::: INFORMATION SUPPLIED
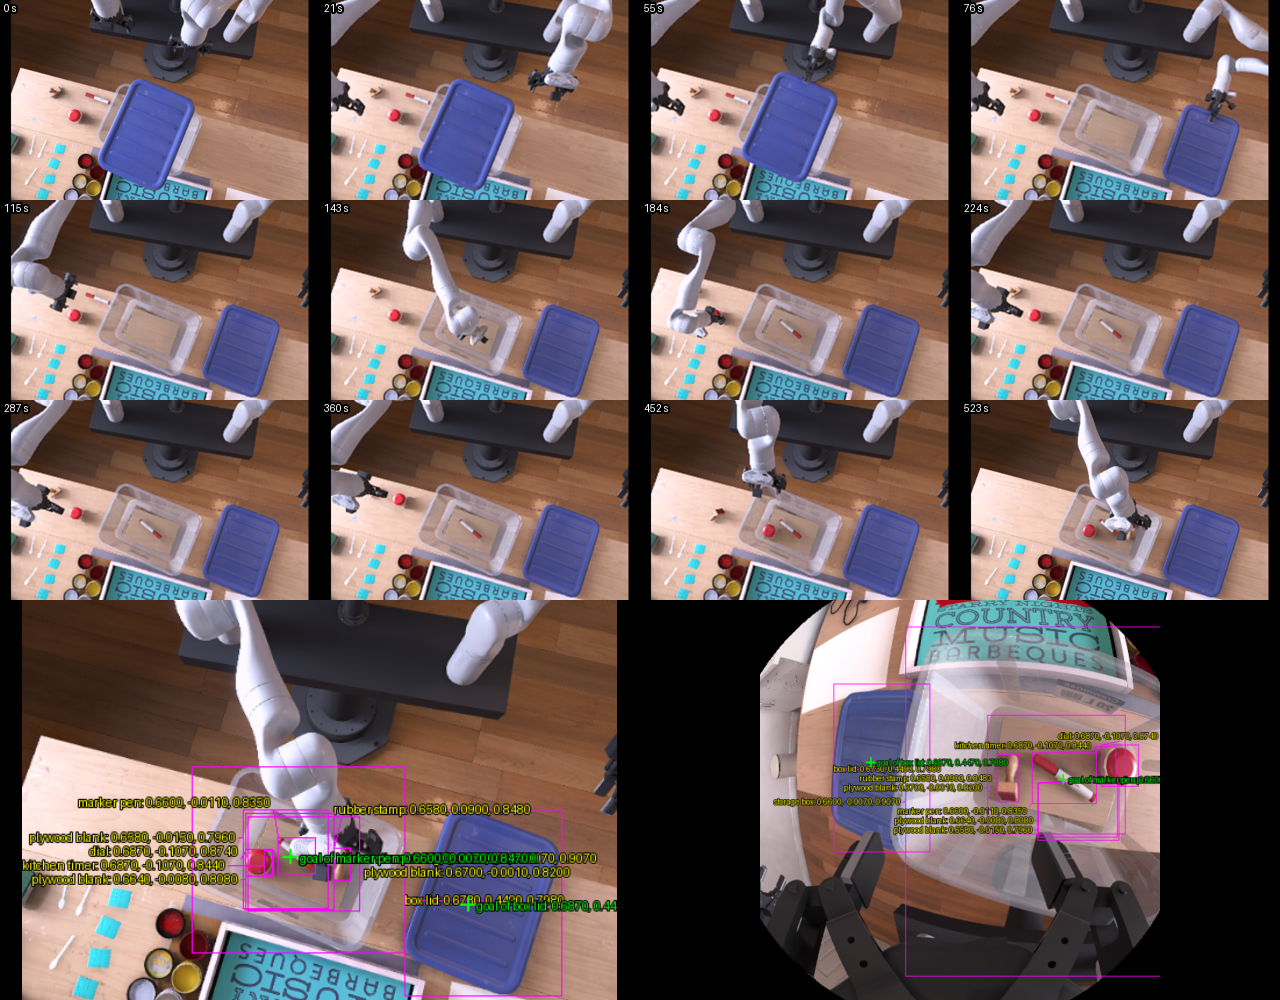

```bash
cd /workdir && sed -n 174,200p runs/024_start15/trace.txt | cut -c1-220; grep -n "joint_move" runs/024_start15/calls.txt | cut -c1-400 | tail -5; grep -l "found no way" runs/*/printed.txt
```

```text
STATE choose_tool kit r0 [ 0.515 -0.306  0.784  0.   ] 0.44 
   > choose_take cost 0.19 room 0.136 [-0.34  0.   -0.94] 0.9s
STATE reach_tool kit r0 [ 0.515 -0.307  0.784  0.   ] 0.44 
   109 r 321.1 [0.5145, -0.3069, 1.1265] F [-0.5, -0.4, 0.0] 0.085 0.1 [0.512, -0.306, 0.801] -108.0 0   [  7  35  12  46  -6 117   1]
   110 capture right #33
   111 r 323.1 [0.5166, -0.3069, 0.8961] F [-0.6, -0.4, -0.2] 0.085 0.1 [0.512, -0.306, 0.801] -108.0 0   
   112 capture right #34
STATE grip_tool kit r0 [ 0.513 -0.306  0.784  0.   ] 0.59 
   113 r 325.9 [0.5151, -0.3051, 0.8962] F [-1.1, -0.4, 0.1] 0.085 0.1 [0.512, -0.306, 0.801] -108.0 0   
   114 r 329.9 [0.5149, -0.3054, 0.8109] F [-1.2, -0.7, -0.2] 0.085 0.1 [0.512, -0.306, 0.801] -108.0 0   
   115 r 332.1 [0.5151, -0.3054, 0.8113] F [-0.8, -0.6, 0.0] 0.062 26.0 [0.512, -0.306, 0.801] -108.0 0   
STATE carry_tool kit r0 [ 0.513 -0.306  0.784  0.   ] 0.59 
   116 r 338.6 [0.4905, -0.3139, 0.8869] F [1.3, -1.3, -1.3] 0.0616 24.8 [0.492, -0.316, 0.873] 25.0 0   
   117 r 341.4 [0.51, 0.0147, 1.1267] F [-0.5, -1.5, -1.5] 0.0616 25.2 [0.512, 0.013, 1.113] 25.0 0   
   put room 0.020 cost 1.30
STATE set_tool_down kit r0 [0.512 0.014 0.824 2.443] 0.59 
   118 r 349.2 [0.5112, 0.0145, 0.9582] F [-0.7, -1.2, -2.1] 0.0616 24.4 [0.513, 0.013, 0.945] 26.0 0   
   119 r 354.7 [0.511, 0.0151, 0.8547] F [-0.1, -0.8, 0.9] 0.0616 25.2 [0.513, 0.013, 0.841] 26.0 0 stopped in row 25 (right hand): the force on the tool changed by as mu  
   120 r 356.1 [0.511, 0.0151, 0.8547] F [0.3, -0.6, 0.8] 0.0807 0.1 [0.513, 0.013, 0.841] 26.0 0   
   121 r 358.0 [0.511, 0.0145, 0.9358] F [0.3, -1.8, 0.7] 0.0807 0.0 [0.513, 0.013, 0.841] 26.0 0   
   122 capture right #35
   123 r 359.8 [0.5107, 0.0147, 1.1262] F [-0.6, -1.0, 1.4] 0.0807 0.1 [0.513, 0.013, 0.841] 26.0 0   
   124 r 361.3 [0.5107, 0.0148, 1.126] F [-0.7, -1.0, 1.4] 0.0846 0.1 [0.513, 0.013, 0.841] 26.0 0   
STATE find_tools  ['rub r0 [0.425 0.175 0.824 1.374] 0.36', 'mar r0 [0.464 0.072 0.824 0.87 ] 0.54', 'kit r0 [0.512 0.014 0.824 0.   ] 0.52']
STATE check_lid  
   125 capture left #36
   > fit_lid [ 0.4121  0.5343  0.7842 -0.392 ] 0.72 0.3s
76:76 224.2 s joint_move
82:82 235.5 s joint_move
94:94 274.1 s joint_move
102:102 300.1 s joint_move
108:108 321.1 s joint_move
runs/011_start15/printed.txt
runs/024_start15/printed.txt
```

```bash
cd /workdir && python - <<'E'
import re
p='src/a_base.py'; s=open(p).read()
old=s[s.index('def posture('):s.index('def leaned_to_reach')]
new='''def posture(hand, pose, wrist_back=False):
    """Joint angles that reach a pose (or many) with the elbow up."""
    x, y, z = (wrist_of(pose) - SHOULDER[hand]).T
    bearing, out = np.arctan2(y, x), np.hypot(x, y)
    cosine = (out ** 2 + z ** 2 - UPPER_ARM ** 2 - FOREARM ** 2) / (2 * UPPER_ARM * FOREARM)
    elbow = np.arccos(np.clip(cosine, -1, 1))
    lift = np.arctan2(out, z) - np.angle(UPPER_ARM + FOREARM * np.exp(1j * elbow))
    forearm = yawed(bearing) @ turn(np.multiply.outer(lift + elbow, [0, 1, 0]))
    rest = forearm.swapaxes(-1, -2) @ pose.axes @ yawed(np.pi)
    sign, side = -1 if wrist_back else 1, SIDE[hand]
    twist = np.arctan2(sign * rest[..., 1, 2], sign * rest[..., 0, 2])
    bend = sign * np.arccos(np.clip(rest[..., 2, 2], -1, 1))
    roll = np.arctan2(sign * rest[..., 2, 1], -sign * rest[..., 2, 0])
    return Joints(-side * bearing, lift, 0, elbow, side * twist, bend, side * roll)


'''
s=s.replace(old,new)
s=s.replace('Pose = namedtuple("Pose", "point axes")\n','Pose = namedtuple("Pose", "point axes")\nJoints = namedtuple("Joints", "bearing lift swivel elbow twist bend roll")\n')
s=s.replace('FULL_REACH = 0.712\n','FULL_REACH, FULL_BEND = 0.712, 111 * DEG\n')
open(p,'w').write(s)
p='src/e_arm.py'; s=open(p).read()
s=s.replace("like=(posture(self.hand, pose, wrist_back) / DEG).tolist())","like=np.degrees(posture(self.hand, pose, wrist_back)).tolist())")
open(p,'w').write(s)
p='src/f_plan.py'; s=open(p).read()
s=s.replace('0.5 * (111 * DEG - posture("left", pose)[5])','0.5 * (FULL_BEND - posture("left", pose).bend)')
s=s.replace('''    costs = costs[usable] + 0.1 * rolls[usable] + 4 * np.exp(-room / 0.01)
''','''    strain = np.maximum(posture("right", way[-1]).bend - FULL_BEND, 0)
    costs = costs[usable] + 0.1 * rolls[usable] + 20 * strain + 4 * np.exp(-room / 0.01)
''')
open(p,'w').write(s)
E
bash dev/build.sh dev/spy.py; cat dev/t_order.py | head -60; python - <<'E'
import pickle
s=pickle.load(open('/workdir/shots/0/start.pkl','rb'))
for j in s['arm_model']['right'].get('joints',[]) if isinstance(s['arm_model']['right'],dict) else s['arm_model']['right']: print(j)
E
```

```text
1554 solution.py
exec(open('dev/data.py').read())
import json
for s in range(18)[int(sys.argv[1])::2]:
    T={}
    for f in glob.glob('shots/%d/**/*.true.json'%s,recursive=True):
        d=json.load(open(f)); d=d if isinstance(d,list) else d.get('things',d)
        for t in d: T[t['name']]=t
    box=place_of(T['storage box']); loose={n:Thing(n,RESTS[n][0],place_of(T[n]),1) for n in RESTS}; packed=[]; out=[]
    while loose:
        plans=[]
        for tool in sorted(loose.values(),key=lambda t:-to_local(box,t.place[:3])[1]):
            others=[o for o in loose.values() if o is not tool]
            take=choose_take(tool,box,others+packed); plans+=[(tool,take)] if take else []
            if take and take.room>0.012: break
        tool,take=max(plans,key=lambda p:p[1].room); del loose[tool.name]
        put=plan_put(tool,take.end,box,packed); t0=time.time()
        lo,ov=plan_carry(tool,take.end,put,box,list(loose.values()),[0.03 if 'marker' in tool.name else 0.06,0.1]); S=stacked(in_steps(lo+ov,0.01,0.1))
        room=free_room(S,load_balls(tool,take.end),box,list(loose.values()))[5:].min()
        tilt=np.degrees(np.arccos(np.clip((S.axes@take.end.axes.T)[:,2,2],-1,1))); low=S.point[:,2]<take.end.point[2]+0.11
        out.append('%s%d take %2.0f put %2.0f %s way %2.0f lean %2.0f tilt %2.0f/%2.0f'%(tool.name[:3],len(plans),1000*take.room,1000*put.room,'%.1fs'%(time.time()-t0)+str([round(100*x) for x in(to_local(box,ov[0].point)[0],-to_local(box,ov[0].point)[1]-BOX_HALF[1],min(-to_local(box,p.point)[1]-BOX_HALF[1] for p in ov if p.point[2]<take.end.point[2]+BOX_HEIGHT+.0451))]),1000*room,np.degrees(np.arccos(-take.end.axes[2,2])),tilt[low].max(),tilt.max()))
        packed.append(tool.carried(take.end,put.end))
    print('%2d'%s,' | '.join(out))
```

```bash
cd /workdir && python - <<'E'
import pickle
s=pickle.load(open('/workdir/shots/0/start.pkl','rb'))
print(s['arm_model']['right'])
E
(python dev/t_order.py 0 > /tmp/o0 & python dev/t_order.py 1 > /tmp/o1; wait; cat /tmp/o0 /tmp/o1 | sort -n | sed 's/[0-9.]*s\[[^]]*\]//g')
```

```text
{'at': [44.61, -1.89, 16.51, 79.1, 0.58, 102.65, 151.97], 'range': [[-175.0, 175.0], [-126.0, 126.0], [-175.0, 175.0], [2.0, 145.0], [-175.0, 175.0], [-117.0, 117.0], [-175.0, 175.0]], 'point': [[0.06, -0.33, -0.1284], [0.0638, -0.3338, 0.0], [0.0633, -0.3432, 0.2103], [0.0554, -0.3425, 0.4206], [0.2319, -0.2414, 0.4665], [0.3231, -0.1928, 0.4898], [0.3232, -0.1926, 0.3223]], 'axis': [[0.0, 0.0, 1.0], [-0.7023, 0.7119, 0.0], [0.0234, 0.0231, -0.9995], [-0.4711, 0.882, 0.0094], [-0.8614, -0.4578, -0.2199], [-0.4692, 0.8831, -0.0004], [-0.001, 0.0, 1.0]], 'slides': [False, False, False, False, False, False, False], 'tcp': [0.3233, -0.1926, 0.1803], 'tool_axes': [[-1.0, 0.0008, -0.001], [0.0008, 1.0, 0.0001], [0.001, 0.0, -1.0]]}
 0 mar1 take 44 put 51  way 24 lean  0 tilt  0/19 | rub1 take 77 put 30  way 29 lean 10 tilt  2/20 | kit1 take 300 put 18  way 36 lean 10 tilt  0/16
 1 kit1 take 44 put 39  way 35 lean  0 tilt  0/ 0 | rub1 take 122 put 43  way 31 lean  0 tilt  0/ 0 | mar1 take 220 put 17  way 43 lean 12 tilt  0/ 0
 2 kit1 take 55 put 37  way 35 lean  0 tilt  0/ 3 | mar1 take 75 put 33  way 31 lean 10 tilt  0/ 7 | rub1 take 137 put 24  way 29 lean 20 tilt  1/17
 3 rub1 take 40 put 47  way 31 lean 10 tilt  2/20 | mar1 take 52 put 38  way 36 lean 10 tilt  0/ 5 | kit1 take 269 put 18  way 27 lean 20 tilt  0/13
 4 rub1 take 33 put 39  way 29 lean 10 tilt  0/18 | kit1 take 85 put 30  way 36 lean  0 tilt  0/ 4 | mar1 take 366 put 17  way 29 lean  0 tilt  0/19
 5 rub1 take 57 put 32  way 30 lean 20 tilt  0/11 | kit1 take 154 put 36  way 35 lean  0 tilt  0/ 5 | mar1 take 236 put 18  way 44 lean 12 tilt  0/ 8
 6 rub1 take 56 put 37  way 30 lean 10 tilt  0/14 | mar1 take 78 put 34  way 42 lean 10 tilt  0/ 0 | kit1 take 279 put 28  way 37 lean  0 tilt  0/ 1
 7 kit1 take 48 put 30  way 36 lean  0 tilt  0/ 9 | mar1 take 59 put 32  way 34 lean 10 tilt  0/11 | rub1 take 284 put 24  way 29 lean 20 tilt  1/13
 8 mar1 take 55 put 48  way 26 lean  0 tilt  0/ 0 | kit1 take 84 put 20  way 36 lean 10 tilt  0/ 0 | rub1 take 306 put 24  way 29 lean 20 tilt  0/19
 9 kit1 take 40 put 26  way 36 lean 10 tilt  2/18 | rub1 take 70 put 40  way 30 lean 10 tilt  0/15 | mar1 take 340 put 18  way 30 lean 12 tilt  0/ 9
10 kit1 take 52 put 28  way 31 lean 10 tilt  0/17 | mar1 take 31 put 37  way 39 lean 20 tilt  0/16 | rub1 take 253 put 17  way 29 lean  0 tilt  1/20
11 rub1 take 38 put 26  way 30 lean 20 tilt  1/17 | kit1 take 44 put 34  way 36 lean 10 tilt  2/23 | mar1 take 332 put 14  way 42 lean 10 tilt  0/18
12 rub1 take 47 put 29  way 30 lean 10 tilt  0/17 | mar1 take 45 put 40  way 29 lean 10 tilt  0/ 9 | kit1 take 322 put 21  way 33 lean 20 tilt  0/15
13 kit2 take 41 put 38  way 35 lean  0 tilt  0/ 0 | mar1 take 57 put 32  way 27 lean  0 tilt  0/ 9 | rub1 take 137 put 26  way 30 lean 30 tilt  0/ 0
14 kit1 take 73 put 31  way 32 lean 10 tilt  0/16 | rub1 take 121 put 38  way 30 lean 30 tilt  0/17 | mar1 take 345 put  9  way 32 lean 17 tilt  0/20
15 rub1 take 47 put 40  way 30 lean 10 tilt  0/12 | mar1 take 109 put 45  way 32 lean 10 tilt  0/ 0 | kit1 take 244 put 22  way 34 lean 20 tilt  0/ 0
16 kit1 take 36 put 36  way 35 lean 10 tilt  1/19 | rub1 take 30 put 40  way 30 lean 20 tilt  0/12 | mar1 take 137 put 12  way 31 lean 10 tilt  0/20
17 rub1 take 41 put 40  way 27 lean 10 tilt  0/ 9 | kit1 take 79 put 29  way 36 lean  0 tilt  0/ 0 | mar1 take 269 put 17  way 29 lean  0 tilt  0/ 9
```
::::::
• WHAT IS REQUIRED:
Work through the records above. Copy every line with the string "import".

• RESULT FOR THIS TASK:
import re
import pickle
import json
import pickle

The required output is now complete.